Николай хмыкнул. Если бы все было так просто.
– Попытаюсь объяснить. Ты знаешь, что у каждого человека есть душа?
– Конечно. – Маша даже удивилась наивности его вопроса.
– Материалисты называют ее сознанием. Как ты считаешь, может душа одного человека вселиться в другого?
– Не знаю, – растерялась Маша, но тут же поправилась: – Думаю, все в руках Божьих!
Она перекрестилась.
– Знаешь, – задумчиво сказал Николай, – я в Бога верю куда слабее, чем ты, но готов с тобой согласиться. Иного объяснения я не нахожу. Во всяком случае, материалистической науке перемещение сознания неизвестно. Я о таком никогда не слышал.

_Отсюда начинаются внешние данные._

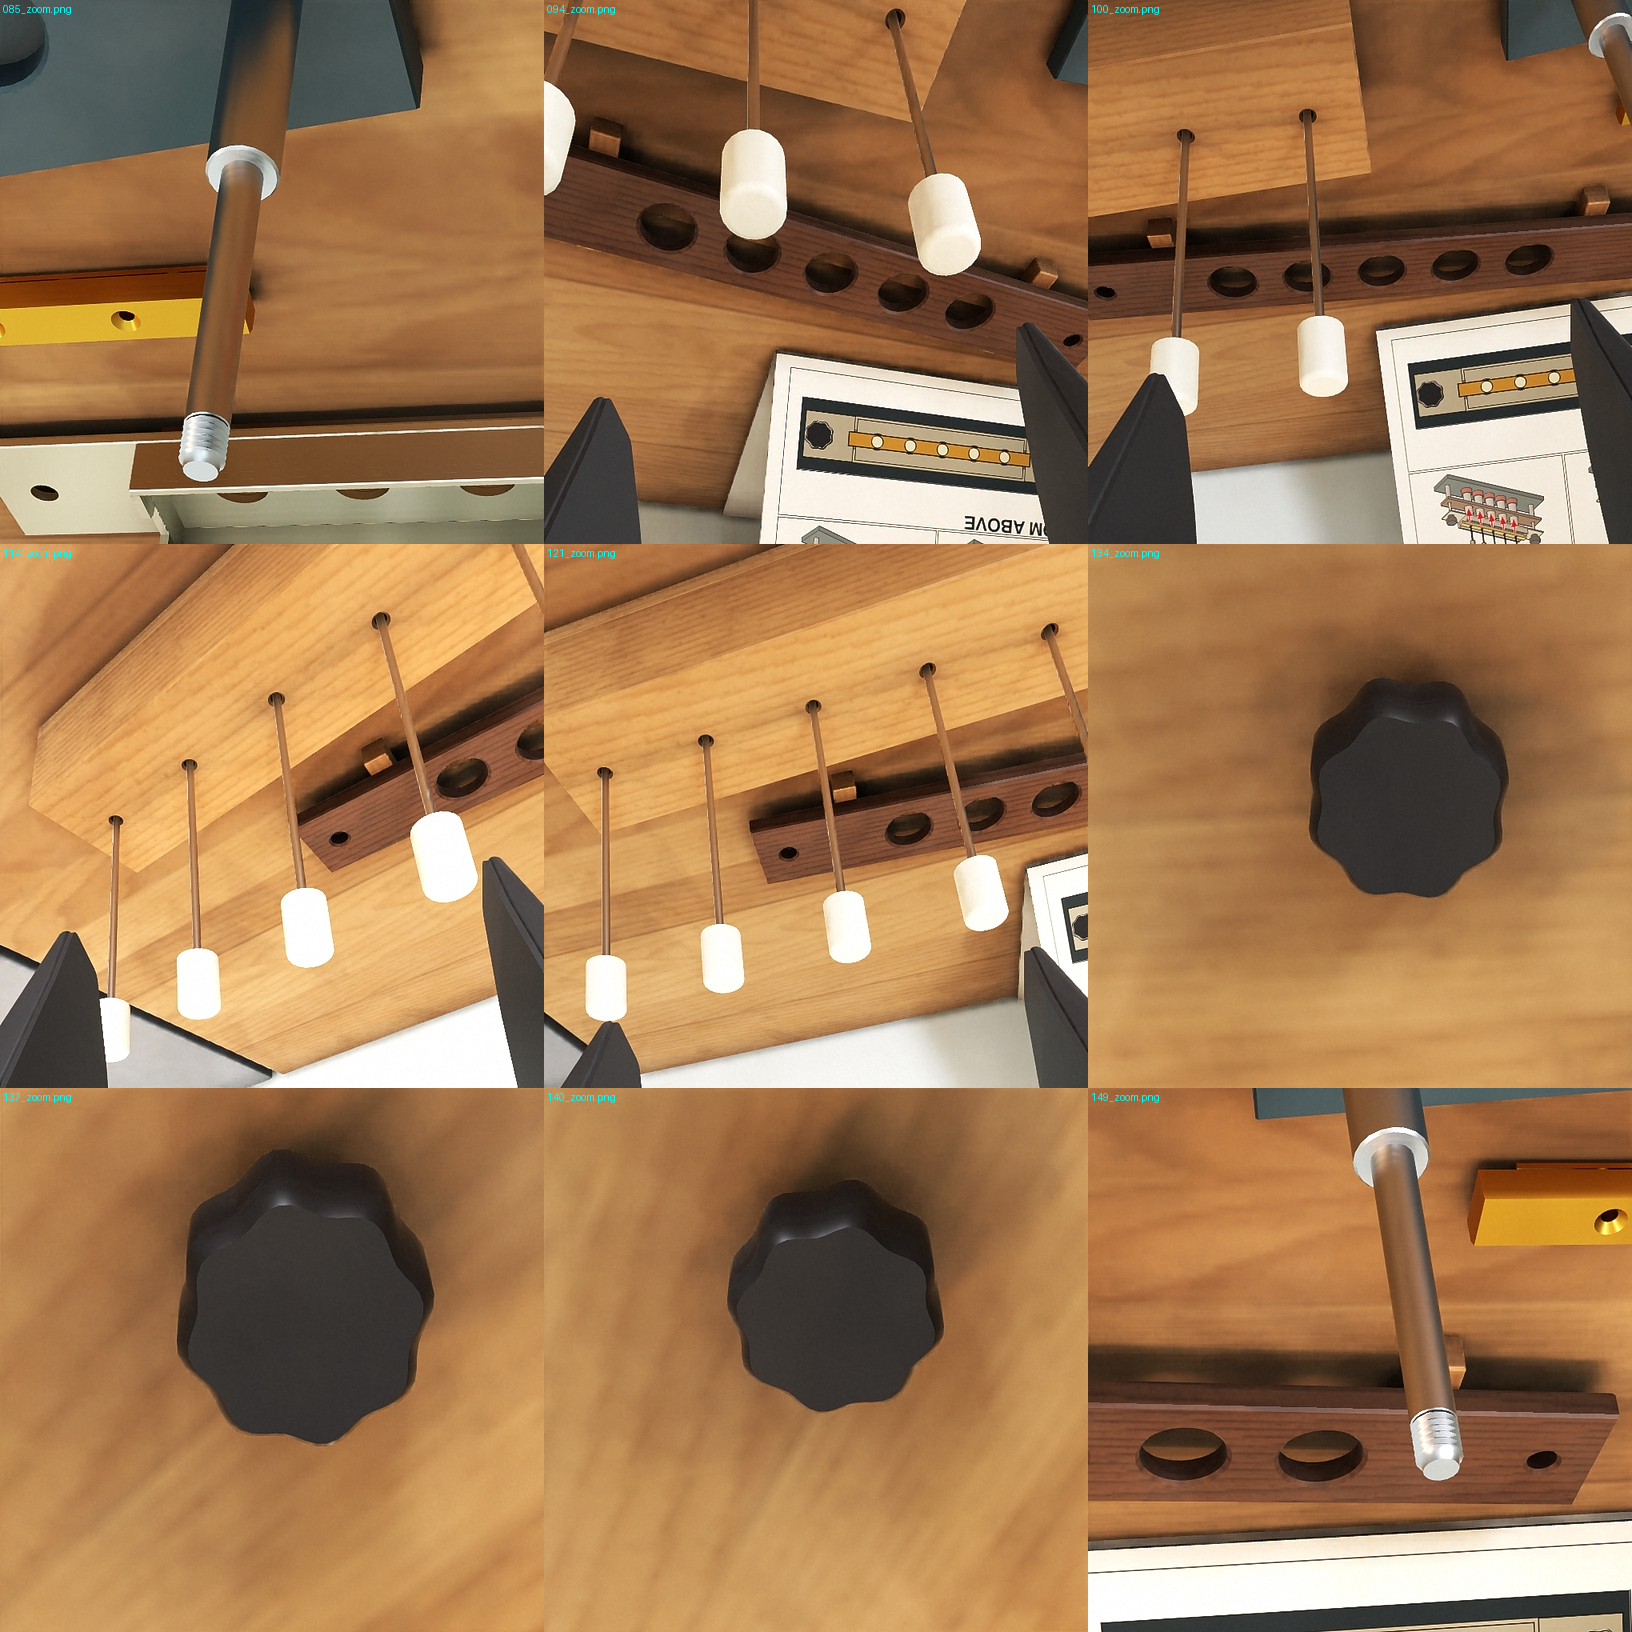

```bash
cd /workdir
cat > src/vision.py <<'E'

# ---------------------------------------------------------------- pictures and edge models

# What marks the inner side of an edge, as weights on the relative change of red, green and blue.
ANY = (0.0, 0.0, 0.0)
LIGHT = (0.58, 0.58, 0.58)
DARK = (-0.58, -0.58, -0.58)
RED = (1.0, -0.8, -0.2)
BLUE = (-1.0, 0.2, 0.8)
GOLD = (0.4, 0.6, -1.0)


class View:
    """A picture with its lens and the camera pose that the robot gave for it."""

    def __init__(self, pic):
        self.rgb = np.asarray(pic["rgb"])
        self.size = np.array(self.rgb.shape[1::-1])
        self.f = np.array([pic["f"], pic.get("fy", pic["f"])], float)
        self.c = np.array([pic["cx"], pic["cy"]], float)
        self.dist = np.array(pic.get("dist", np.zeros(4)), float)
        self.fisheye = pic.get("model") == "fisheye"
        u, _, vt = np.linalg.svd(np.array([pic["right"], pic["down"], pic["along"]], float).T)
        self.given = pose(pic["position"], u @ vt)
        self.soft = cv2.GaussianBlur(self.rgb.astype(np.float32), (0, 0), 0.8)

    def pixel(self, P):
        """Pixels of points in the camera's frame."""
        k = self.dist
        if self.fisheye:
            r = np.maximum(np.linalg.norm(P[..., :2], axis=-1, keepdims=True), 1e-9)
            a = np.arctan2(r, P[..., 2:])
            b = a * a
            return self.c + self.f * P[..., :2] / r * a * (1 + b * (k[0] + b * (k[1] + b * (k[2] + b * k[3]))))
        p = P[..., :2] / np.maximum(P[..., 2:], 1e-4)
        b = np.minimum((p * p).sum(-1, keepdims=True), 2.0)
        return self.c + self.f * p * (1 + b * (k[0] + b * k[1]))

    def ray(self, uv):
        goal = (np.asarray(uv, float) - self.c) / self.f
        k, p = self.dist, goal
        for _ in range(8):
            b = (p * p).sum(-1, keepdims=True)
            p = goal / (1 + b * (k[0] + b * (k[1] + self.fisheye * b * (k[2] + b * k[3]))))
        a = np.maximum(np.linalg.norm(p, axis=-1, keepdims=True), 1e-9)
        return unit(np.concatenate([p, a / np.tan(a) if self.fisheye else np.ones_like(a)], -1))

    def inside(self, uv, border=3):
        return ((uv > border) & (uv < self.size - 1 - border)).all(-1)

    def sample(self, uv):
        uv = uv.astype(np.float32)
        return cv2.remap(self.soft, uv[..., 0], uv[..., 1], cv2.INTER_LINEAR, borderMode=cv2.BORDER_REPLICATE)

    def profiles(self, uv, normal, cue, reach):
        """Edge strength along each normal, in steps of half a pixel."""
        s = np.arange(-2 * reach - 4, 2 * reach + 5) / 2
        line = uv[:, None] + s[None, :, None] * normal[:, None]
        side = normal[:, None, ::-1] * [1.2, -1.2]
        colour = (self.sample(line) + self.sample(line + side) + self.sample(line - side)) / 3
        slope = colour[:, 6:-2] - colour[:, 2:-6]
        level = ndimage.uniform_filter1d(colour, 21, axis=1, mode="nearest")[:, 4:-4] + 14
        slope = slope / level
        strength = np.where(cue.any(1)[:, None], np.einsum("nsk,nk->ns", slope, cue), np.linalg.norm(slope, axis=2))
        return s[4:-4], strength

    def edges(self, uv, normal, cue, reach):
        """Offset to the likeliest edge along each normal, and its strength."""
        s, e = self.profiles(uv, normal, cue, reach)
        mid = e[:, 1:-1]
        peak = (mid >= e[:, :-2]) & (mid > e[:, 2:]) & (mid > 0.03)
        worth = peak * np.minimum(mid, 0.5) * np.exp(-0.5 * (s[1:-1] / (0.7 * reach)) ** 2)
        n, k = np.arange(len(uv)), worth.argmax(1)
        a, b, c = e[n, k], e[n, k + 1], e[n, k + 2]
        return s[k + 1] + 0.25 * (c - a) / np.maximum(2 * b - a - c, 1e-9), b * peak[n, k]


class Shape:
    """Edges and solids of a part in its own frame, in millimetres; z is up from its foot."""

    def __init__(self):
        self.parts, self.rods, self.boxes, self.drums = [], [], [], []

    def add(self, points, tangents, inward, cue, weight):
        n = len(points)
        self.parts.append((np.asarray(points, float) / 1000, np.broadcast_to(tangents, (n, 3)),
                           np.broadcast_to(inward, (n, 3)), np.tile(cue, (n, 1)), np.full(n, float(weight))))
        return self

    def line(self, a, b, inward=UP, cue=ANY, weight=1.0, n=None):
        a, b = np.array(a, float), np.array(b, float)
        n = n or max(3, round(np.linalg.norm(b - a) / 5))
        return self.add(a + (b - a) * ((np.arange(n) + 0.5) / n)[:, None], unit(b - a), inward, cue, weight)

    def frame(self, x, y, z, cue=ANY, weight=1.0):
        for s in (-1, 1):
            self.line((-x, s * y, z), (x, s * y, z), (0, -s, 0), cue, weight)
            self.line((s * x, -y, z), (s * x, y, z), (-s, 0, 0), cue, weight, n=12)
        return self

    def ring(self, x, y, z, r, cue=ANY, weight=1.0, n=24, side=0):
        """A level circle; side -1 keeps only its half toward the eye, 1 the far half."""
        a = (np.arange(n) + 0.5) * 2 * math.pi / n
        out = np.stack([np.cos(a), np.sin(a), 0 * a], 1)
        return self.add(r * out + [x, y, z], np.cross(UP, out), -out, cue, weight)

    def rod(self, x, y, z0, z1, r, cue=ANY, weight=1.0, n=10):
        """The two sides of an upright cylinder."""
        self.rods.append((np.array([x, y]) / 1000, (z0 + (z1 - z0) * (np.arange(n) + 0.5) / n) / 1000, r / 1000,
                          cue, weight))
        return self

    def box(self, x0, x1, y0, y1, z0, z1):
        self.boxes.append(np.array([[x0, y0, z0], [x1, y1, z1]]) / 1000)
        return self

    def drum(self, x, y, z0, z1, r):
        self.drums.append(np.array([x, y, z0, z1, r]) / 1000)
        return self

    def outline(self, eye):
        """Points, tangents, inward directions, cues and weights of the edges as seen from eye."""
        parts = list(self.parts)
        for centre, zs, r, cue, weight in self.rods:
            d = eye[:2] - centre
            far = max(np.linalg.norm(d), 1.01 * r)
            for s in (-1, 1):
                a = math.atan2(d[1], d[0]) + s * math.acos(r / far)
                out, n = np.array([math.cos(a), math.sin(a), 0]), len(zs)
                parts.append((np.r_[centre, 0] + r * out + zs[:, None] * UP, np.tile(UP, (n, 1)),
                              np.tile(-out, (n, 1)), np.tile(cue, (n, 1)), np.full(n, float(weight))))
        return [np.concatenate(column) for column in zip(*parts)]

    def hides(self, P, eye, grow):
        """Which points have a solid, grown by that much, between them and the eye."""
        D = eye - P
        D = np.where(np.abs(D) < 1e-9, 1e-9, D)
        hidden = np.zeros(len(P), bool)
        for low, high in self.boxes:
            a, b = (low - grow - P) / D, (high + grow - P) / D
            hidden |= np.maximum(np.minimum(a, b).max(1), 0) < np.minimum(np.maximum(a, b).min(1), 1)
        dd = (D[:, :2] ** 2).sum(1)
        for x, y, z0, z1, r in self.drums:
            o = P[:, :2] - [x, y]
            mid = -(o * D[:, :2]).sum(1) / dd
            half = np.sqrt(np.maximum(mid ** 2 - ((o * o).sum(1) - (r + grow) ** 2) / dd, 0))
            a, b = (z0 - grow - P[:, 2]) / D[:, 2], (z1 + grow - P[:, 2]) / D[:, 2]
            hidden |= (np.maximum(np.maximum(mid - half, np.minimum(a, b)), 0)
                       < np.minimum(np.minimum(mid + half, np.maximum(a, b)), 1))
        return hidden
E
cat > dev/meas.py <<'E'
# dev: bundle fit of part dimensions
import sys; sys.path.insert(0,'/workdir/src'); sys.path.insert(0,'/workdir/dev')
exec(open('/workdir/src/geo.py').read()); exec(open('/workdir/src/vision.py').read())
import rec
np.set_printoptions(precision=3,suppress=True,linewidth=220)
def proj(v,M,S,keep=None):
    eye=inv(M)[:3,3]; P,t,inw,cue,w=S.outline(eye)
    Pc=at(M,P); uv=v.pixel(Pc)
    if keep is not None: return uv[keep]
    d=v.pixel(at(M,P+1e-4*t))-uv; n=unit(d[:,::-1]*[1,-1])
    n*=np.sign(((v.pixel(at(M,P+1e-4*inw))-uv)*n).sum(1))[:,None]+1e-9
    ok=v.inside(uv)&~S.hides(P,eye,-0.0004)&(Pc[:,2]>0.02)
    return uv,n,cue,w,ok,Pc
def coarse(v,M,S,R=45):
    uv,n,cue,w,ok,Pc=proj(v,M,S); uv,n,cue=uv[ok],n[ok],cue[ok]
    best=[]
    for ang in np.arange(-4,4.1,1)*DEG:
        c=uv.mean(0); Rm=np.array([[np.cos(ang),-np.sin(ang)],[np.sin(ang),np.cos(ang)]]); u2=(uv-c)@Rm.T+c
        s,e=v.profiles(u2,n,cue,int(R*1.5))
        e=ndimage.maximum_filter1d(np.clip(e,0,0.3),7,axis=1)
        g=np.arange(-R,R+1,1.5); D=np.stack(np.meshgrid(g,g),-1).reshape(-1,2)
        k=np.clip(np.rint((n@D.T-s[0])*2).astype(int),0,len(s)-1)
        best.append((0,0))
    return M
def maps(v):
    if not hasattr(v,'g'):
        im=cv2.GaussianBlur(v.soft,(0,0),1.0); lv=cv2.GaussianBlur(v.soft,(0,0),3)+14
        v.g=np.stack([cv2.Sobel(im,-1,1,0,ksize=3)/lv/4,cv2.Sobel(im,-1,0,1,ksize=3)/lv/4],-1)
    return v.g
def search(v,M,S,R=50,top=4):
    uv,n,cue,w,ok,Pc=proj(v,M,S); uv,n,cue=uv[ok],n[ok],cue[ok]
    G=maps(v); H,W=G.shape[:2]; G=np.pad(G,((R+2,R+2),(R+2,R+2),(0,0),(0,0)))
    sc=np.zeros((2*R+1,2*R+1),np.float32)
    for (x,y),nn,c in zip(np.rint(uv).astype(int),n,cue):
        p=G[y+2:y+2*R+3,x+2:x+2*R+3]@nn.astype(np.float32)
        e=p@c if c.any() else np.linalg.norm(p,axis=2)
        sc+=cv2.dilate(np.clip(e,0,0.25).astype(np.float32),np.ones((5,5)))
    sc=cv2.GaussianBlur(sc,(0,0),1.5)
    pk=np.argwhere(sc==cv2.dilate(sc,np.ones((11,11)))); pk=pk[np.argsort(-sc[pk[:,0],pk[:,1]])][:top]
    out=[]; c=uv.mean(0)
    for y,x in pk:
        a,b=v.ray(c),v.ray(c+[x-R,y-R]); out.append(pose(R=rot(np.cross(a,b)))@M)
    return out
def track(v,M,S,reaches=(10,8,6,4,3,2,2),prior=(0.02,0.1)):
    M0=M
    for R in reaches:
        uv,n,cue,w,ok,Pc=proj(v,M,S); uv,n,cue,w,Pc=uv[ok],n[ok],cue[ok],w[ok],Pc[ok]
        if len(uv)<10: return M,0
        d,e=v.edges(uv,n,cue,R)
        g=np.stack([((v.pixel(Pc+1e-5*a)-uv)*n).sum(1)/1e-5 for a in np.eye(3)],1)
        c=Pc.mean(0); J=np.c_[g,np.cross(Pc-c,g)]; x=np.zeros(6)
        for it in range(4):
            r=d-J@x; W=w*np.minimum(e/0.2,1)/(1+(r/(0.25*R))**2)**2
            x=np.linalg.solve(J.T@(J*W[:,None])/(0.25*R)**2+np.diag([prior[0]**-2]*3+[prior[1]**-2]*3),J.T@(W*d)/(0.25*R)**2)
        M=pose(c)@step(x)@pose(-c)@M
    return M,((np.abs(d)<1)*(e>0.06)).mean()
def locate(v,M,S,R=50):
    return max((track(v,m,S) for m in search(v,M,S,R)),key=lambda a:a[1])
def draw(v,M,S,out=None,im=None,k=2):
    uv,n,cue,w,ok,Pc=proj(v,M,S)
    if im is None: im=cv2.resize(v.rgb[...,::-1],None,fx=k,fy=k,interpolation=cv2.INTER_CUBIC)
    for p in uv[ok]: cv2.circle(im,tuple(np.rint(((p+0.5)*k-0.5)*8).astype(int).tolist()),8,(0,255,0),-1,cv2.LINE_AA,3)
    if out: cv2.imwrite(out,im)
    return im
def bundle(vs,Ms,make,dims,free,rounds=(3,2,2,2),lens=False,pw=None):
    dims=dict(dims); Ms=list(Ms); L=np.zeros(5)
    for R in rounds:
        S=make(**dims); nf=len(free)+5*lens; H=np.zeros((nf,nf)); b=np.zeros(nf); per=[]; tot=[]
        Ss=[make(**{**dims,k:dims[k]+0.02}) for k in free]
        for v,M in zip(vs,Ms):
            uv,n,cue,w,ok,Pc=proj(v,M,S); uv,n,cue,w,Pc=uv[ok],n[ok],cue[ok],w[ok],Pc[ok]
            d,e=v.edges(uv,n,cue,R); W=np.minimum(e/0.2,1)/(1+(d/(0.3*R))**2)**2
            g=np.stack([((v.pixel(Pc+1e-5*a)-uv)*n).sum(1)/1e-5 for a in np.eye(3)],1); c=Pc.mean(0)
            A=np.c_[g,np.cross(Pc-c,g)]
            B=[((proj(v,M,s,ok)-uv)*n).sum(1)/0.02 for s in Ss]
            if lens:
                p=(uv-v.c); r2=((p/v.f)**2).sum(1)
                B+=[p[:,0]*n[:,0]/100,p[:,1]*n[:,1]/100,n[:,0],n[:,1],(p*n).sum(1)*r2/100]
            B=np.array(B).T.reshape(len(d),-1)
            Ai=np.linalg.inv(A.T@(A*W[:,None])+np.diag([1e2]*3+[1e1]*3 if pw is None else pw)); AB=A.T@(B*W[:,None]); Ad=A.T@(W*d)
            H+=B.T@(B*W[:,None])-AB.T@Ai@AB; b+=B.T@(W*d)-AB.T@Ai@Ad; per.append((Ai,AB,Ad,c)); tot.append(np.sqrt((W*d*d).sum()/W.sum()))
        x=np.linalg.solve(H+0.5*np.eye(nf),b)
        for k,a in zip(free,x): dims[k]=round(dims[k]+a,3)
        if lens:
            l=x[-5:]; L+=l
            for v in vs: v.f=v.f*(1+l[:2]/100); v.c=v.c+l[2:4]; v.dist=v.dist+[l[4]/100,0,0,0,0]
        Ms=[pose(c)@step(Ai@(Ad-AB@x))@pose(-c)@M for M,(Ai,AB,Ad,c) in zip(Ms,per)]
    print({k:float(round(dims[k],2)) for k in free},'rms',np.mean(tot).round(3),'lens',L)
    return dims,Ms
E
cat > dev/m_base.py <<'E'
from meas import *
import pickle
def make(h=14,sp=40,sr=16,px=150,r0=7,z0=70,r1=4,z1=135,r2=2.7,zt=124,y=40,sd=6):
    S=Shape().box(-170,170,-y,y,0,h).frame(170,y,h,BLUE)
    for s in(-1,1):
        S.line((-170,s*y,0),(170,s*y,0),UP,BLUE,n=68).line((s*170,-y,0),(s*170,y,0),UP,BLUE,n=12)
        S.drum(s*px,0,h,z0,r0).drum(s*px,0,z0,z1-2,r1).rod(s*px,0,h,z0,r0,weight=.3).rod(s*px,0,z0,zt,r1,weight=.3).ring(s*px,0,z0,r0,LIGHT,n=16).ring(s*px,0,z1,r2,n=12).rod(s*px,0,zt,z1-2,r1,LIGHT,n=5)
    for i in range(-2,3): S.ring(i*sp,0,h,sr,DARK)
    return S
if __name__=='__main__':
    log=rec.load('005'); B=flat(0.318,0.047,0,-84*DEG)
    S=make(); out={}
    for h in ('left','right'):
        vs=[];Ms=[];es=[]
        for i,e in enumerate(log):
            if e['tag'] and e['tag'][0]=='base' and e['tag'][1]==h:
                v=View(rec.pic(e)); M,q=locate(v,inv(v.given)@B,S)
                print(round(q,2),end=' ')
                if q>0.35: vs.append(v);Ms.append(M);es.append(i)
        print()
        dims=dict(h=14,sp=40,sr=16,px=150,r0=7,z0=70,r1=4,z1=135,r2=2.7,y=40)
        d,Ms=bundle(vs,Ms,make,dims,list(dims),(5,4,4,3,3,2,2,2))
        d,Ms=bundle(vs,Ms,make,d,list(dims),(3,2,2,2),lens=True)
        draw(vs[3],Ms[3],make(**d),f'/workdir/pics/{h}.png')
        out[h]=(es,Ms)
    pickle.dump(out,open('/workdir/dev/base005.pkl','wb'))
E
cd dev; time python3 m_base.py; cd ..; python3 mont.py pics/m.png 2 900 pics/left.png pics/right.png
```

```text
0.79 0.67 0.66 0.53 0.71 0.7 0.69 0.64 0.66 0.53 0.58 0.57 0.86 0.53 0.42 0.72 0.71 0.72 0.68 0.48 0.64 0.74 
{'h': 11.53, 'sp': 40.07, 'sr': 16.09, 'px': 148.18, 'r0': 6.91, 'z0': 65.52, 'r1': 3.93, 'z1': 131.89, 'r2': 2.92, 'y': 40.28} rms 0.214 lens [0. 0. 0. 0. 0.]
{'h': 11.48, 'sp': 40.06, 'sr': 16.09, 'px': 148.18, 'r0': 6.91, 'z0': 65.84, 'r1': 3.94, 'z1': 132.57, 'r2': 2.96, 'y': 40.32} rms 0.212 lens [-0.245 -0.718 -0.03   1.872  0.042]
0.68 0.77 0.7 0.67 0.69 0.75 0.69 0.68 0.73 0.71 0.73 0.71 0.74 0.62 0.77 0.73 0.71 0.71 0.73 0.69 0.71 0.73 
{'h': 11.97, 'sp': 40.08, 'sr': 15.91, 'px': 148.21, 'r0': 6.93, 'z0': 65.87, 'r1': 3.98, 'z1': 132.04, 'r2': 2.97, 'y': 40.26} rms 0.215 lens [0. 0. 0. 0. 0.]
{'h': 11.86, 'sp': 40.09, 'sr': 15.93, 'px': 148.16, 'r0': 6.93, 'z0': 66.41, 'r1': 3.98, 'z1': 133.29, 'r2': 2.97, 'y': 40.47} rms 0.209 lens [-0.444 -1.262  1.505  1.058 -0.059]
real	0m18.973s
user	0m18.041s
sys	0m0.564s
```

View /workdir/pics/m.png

– О чем ты говоришь, Коля?
– О том, что вот живет такой человек,
– Как такое возможно?
Маша смотрела на него уже не блюдцами или тарелочками, а целыми блюдами. Рядом испуганно моргала глазами совершенно обалдевшая от услышанного Катюха.
– Как видишь, возможно! Внук, как я понимаю, умер ночью семнадцатого июля две тысячи восемнадцатого года, а его душа переместилась на сто лет назад, в тело деда. И тоже в ночь семнадцатого июля, только девятьсот восемнадцатого года.
Поскольку обе девушки потрясенно молчали, Николай продолжил:
– Понимаешь, жил человек. Учился, закончил школу, институт, получил диплом инженера, женился, потом развелся, работал – словом, жил обычной человеческой жизнью. Но суть не в этом. Был в его жизни один очень большой друг – его собственный дед. Причем полный тезка. Внука, собственно, и назвали в честь деда. Дед прожил большую жизнь, много воевал, много работал, отдыхал вот только мало. И была у деда заветная шкатулка, где он хранил самое ценное, что у него было: три Георгиевских креста, ордена Красной Звезды, Отечественной войны и Трудового Красного знамени медали «За оборону Москвы» и «За победу над Германией». Хранился там и маленький крестик, серебряный такой, с жемчужинками. А еще деда всю жизнь мучила совесть за что-то, в чем он участвовал летом восемнадцатого года. Он так и умер, не простив самого себя.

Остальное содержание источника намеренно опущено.